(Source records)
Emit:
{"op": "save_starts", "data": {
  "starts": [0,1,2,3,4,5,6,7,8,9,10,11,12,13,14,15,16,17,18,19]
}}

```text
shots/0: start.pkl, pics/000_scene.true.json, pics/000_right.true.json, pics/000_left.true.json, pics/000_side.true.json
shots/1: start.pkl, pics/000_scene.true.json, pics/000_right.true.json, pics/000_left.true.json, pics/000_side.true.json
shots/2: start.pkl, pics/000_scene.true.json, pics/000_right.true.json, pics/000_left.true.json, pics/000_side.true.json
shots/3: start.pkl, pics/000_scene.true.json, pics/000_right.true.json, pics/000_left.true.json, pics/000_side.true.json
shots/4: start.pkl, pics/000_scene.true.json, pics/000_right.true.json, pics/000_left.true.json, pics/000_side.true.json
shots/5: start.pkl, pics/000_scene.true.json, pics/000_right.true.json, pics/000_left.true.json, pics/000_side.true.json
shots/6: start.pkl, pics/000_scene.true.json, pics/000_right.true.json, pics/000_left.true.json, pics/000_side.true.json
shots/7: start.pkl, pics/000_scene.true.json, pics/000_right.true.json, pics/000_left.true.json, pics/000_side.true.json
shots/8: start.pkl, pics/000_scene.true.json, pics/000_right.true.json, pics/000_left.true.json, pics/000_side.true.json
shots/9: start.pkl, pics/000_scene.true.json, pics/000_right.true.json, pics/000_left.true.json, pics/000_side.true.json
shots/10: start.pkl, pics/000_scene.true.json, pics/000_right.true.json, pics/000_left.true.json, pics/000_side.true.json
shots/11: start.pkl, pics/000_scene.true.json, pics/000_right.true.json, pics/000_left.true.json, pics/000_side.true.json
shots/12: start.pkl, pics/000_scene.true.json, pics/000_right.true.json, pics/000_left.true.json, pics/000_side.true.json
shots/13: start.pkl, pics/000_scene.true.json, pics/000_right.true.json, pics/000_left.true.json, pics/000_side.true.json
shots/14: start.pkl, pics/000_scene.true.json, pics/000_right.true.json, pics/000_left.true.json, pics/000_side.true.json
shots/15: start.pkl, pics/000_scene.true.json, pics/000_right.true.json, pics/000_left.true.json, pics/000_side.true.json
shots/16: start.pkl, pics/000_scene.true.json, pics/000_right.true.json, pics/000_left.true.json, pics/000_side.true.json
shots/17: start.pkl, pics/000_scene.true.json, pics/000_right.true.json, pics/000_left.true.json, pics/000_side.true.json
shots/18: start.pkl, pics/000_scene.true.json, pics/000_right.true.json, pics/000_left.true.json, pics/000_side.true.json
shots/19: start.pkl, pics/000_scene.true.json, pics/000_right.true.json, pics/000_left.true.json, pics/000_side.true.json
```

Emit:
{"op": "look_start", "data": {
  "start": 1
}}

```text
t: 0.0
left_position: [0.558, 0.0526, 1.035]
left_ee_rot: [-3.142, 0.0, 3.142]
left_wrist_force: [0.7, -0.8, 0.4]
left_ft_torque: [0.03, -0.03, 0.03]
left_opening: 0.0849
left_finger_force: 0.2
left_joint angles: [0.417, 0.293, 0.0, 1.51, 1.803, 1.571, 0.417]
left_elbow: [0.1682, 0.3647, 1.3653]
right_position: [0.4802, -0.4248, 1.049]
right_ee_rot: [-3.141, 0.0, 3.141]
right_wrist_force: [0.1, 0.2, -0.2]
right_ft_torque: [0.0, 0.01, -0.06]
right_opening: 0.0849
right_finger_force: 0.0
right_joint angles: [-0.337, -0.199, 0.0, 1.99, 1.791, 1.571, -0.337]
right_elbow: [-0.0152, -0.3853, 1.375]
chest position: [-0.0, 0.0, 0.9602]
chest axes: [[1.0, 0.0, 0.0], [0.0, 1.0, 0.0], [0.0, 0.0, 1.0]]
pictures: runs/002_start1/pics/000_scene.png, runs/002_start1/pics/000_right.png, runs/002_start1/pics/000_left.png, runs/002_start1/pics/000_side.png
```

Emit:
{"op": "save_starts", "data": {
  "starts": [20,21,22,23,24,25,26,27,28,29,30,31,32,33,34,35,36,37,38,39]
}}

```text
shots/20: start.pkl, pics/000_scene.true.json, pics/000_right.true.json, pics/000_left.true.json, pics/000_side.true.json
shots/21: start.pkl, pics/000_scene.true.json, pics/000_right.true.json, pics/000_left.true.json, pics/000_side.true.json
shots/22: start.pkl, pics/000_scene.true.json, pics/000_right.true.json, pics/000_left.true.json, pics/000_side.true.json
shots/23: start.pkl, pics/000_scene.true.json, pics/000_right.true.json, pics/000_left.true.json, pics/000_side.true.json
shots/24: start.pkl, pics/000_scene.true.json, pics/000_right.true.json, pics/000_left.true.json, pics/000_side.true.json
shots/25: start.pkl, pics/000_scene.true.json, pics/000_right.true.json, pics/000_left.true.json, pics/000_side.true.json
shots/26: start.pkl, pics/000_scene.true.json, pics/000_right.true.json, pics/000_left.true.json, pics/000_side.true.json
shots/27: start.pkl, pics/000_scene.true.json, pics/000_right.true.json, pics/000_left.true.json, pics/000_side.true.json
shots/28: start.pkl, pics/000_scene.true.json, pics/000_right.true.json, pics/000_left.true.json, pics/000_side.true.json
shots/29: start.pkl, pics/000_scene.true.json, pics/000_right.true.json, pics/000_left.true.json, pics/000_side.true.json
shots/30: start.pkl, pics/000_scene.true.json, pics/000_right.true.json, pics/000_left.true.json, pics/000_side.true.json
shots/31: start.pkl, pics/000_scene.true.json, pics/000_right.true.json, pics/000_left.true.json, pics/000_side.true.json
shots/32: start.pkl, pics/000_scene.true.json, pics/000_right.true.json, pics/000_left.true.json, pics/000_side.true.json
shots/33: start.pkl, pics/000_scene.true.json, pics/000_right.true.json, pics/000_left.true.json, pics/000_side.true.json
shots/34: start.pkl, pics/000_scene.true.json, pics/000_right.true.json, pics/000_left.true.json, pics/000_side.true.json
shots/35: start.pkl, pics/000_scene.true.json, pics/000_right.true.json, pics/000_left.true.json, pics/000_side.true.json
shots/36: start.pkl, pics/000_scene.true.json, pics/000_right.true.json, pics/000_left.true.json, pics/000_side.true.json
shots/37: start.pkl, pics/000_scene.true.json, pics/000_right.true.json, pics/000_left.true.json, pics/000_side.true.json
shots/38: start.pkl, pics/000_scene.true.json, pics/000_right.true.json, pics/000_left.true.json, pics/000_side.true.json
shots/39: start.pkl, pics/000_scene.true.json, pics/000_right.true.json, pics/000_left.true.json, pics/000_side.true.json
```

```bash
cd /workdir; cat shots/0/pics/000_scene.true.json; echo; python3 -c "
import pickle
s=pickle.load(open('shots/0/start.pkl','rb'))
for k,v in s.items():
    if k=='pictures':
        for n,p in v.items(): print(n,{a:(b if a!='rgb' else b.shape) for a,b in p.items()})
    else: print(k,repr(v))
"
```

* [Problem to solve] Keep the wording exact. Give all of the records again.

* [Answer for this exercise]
Emit:
{"op": "save_starts", "data": {
  "starts": [0,1,2,3,4,5,6,7,8,9,10,11,12,13,14,15,16,17,18,19]
}}

```text
shots/0: start.pkl, pics/000_scene.true.json, pics/000_right.true.json, pics/000_left.true.json, pics/000_side.true.json
shots/1: start.pkl, pics/000_scene.true.json, pics/000_right.true.json, pics/000_left.true.json, pics/000_side.true.json
shots/2: start.pkl, pics/000_scene.true.json, pics/000_right.true.json, pics/000_left.true.json, pics/000_side.true.json
shots/3: start.pkl, pics/000_scene.true.json, pics/000_right.true.json, pics/000_left.true.json, pics/000_side.true.json
shots/4: start.pkl, pics/000_scene.true.json, pics/000_right.true.json, pics/000_left.true.json, pics/000_side.true.json
shots/5: start.pkl, pics/000_scene.true.json, pics/000_right.true.json, pics/000_left.true.json, pics/000_side.true.json
shots/6: start.pkl, pics/000_scene.true.json, pics/000_right.true.json, pics/000_left.true.json, pics/000_side.true.json
shots/7: start.pkl, pics/000_scene.true.json, pics/000_right.true.json, pics/000_left.true.json, pics/000_side.true.json
shots/8: start.pkl, pics/000_scene.true.json, pics/000_right.true.json, pics/000_left.true.json, pics/000_side.true.json
shots/9: start.pkl, pics/000_scene.true.json, pics/000_right.true.json, pics/000_left.true.json, pics/000_side.true.json
shots/10: start.pkl, pics/000_scene.true.json, pics/000_right.true.json, pics/000_left.true.json, pics/000_side.true.json
shots/11: start.pkl, pics/000_scene.true.json, pics/000_right.true.json, pics/000_left.true.json, pics/000_side.true.json
shots/12: start.pkl, pics/000_scene.true.json, pics/000_right.true.json, pics/000_left.true.json, pics/000_side.true.json
shots/13: start.pkl, pics/000_scene.true.json, pics/000_right.true.json, pics/000_left.true.json, pics/000_side.true.json
shots/14: start.pkl, pics/000_scene.true.json, pics/000_right.true.json, pics/000_left.true.json, pics/000_side.true.json
shots/15: start.pkl, pics/000_scene.true.json, pics/000_right.true.json, pics/000_left.true.json, pics/000_side.true.json
shots/16: start.pkl, pics/000_scene.true.json, pics/000_right.true.json, pics/000_left.true.json, pics/000_side.true.json
shots/17: start.pkl, pics/000_scene.true.json, pics/000_right.true.json, pics/000_left.true.json, pics/000_side.true.json
shots/18: start.pkl, pics/000_scene.true.json, pics/000_right.true.json, pics/000_left.true.json, pics/000_side.true.json
shots/19: start.pkl, pics/000_scene.true.json, pics/000_right.true.json, pics/000_left.true.json, pics/000_side.true.json
```

Emit:
{"op": "look_start", "data": {
  "start": 1
}}

```text
t: 0.0
left_position: [0.558, 0.0526, 1.035]
left_ee_rot: [-3.142, 0.0, 3.142]
left_wrist_force: [0.7, -0.8, 0.4]
left_ft_torque: [0.03, -0.03, 0.03]
left_opening: 0.0849
left_finger_force: 0.2
left_joint angles: [0.417, 0.293, 0.0, 1.51, 1.803, 1.571, 0.417]
left_elbow: [0.1682, 0.3647, 1.3653]
right_position: [0.4802, -0.4248, 1.049]
right_ee_rot: [-3.141, 0.0, 3.141]
right_wrist_force: [0.1, 0.2, -0.2]
right_ft_torque: [0.0, 0.01, -0.06]
right_opening: 0.0849
right_finger_force: 0.0
right_joint angles: [-0.337, -0.199, 0.0, 1.99, 1.791, 1.571, -0.337]
right_elbow: [-0.0152, -0.3853, 1.375]
chest position: [-0.0, 0.0, 0.9602]
chest axes: [[1.0, 0.0, 0.0], [0.0, 1.0, 0.0], [0.0, 0.0, 1.0]]
pictures: runs/002_start1/pics/000_scene.png, runs/002_start1/pics/000_right.png, runs/002_start1/pics/000_left.png, runs/002_start1/pics/000_side.png
```

Emit:
{"op": "save_starts", "data": {
  "starts": [20,21,22,23,24,25,26,27,28,29,30,31,32,33,34,35,36,37,38,39]
}}

```text
shots/20: start.pkl, pics/000_scene.true.json, pics/000_right.true.json, pics/000_left.true.json, pics/000_side.true.json
shots/21: start.pkl, pics/000_scene.true.json, pics/000_right.true.json, pics/000_left.true.json, pics/000_side.true.json
shots/22: start.pkl, pics/000_scene.true.json, pics/000_right.true.json, pics/000_left.true.json, pics/000_side.true.json
shots/23: start.pkl, pics/000_scene.true.json, pics/000_right.true.json, pics/000_left.true.json, pics/000_side.true.json
shots/24: start.pkl, pics/000_scene.true.json, pics/000_right.true.json, pics/000_left.true.json, pics/000_side.true.json
shots/25: start.pkl, pics/000_scene.true.json, pics/000_right.true.json, pics/000_left.true.json, pics/000_side.true.json
shots/26: start.pkl, pics/000_scene.true.json, pics/000_right.true.json, pics/000_left.true.json, pics/000_side.true.json
shots/27: start.pkl, pics/000_scene.true.json, pics/000_right.true.json, pics/000_left.true.json, pics/000_side.true.json
shots/28: start.pkl, pics/000_scene.true.json, pics/000_right.true.json, pics/000_left.true.json, pics/000_side.true.json
shots/29: start.pkl, pics/000_scene.true.json, pics/000_right.true.json, pics/000_left.true.json, pics/000_side.true.json
shots/30: start.pkl, pics/000_scene.true.json, pics/000_right.true.json, pics/000_left.true.json, pics/000_side.true.json
shots/31: start.pkl, pics/000_scene.true.json, pics/000_right.true.json, pics/000_left.true.json, pics/000_side.true.json
shots/32: start.pkl, pics/000_scene.true.json, pics/000_right.true.json, pics/000_left.true.json, pics/000_side.true.json
shots/33: start.pkl, pics/000_scene.true.json, pics/000_right.true.json, pics/000_left.true.json, pics/000_side.true.json
shots/34: start.pkl, pics/000_scene.true.json, pics/000_right.true.json, pics/000_left.true.json, pics/000_side.true.json
shots/35: start.pkl, pics/000_scene.true.json, pics/000_right.true.json, pics/000_left.true.json, pics/000_side.true.json
shots/36: start.pkl, pics/000_scene.true.json, pics/000_right.true.json, pics/000_left.true.json, pics/000_side.true.json
shots/37: start.pkl, pics/000_scene.true.json, pics/000_right.true.json, pics/000_left.true.json, pics/000_side.true.json
shots/38: start.pkl, pics/000_scene.true.json, pics/000_right.true.json, pics/000_left.true.json, pics/000_side.true.json
shots/39: start.pkl, pics/000_scene.true.json, pics/000_right.true.json, pics/000_left.true.json, pics/000_side.true.json
```

```bash
cd /workdir; cat shots/0/pics/000_scene.true.json; echo; python3 -c "
import pickle
s=pickle.load(open('shots/0/start.pkl','rb'))
for k,v in s.items():
    if k=='pictures':
        for n,p in v.items(): print(n,{a:(b if a!='rgb' else b.shape) for a,b in p.items()})
    else: print(k,repr(v))
"
```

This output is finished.